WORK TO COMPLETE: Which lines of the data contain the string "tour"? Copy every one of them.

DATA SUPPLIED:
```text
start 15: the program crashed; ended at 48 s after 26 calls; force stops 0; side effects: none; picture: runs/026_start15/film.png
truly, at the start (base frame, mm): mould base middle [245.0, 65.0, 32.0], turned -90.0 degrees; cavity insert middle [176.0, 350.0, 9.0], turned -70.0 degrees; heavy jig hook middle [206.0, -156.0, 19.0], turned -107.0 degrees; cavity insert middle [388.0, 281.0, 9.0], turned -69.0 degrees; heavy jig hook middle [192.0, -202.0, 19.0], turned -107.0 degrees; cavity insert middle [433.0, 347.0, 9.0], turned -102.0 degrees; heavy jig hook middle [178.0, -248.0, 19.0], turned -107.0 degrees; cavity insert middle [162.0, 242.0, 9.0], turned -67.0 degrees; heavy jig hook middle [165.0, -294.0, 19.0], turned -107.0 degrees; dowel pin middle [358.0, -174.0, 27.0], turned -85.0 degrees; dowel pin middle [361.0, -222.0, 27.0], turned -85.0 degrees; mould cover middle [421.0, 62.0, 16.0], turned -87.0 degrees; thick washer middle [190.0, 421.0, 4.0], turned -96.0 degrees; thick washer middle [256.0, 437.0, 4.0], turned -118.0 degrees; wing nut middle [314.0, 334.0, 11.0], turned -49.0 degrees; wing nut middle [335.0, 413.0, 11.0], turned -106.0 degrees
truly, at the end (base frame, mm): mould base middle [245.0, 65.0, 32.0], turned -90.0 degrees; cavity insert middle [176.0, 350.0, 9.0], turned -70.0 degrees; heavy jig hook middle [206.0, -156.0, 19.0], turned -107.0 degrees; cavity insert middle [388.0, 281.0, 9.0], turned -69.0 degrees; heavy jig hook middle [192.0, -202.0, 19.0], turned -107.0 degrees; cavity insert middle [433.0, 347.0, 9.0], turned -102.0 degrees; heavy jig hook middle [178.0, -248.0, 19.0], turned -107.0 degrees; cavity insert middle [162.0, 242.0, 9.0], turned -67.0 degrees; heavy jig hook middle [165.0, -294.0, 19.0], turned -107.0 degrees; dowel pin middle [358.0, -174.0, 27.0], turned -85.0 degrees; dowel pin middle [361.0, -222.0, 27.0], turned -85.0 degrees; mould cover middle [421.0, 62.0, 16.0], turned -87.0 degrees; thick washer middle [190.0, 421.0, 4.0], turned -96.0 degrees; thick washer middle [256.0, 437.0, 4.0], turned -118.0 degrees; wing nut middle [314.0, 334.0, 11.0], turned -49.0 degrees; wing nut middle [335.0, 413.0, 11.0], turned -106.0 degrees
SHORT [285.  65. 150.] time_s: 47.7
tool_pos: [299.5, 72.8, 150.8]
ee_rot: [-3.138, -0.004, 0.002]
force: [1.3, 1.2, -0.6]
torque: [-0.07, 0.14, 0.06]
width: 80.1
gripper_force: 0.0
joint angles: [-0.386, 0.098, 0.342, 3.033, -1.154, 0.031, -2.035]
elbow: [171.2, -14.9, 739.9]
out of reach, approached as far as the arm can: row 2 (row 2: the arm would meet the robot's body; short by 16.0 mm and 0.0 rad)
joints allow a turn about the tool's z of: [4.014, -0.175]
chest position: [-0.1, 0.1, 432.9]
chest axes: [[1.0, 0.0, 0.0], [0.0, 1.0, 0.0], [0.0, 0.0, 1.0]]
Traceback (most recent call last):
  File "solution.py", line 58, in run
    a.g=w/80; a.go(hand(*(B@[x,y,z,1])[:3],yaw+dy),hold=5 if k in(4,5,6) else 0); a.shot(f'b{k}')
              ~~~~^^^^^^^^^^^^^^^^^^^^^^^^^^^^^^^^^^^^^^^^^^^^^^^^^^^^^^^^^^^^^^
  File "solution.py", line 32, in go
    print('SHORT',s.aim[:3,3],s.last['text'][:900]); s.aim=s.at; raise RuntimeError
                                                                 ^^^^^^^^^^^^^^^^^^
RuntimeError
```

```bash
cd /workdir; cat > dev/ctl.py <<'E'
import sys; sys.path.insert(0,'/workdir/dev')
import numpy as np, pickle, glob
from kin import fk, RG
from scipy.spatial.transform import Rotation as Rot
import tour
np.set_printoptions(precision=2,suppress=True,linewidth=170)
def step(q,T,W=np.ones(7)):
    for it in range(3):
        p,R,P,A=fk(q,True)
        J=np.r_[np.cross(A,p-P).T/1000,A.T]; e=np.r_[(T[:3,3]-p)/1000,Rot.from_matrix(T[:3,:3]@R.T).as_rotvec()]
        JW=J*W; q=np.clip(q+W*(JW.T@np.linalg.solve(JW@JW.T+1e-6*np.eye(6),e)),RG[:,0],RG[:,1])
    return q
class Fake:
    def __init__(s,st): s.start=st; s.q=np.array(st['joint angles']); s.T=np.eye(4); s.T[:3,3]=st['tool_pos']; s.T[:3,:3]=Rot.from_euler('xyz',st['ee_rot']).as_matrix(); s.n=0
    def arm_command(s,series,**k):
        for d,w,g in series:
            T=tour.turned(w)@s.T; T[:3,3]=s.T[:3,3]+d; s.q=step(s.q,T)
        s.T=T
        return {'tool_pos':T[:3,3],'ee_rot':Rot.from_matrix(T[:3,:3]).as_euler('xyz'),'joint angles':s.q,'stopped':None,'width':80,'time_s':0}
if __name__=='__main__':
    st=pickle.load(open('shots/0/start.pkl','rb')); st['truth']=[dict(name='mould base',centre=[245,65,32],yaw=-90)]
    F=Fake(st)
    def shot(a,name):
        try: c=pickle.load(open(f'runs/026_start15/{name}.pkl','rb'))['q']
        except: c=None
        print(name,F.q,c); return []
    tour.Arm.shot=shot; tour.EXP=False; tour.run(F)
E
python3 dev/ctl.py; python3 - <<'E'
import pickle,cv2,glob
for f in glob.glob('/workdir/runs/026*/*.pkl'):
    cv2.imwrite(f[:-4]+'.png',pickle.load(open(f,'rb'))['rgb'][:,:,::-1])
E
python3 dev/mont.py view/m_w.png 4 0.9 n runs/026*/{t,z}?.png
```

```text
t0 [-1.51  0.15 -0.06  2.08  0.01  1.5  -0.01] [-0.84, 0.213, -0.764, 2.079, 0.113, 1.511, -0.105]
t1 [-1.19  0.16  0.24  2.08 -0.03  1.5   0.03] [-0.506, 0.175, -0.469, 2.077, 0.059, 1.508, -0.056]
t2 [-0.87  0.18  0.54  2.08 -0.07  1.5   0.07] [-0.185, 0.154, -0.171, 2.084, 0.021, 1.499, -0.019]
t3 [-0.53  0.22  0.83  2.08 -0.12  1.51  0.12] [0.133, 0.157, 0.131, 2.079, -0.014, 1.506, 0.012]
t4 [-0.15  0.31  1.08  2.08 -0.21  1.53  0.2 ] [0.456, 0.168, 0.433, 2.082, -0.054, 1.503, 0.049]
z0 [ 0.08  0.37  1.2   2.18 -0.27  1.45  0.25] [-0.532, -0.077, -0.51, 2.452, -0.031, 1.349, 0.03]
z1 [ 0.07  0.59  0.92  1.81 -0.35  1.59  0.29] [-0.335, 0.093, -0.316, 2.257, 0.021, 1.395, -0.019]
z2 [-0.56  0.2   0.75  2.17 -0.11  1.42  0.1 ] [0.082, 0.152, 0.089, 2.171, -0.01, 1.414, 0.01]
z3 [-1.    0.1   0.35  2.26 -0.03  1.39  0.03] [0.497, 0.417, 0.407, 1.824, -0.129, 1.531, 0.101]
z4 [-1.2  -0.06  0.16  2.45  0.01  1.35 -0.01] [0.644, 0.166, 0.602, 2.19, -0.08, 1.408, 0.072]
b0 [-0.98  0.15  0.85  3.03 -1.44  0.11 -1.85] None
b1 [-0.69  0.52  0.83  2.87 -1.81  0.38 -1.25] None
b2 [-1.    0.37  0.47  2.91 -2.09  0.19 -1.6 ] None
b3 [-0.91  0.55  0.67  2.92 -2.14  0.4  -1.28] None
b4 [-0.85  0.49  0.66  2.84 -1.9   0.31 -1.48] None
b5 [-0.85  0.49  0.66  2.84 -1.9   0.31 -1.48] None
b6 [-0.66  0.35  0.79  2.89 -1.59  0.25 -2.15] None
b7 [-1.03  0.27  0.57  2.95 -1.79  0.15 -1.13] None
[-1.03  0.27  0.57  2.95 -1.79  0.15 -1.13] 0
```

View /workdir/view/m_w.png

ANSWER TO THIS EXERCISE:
import tour
            T=tour.turned(w)@s.T; T[:3,3]=s.T[:3,3]+d; s.q=step(s.q,T)
    tour.Arm.shot=shot; tour.EXP=False; tour.run(F)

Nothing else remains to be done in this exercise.